Sonradan anlaşılmıştır ki, Hudeybiye'nin birinci önceliği Hayber Yahudileri ile Kureyşli müşrikler arasındaki ittifakı parçalamaktı. Daha doğrusu Hayber Yahudileri üzerindeki Kureyş korumasını etkisizleştirmekti.

2b

Şu anda Türkiye'nin ve kimi Arap ülkelerinin de destek açıklamasında bulunduğu metnin amacı acaba İsrail ile ABD ittifakına, ABD'nin İsrail üzerindeki koruma kalkanının kaldırılmasına matuf bir stratejiye mi isnat etmekte

(ARA NOT: O Hayber Yahudileri ki; Hz. Muhammed'in hicretten sonra, devlete giden yolun kapısını açmak üzere Medine'deki tüm etnik ve dini unsurlarla imzaladığı Medine Vesikası'na (Anayasaya) taraf olasına rağmen, Hz. Muhammed'e suikast teşebbüsünde bulunmak dahil her türlü fitne ve fesatla antlaşmaya ihanet ettikleri için Medine'den sürülen Beni Nadir Yahudileriydi.
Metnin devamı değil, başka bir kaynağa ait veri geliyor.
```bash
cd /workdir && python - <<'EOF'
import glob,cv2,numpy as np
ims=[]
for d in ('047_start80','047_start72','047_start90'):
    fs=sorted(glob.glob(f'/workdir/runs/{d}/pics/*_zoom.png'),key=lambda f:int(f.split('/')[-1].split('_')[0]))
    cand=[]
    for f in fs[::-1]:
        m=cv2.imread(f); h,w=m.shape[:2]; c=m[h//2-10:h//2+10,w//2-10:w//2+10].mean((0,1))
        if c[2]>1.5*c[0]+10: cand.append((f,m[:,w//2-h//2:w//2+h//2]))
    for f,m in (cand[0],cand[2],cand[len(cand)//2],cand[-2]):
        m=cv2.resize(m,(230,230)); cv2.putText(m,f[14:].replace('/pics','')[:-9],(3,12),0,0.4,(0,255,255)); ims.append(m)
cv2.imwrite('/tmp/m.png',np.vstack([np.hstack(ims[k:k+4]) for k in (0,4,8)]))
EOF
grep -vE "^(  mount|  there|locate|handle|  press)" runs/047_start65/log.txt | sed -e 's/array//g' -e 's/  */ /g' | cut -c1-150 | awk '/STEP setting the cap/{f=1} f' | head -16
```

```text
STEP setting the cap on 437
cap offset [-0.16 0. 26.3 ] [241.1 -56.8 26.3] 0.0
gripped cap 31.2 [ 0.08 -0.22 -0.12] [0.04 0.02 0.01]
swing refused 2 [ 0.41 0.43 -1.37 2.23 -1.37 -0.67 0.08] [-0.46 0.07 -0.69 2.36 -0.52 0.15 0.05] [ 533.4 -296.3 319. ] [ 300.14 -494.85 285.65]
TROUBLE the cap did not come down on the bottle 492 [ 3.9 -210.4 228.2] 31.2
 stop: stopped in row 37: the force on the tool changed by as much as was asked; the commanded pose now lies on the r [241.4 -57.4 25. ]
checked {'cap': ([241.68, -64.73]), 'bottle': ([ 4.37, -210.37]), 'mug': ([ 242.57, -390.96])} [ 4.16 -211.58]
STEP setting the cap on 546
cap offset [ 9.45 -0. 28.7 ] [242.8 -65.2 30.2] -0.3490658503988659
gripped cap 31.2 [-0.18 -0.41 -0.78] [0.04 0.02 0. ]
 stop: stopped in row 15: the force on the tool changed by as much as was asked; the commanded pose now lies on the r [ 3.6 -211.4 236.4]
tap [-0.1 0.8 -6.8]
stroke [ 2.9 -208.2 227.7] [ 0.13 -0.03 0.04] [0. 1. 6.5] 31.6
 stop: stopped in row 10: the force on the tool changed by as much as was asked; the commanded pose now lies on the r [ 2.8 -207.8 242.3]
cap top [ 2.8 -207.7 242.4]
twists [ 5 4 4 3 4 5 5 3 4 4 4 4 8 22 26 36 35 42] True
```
İsrail'in Suriye'de, İran'da, Katar'da, Lübnan'da düzenlediği suikastlara bakıldığında anlaşılan o ki bu bir Yahudi geleneğidir ve devam etme ihtimali hiçbir zaman göz ardı edilmemelidir.

Tarihi kayıtlara göre Hendek savaşını tetikleyenler, kışkırtanlar, çıkmasına sebep olanlar bu Hayber Yahudileri olduğu gibi; Hendek savaşında müşriklerin safında savaşa iştirak eden savaşçıların parasını veren de onlardır.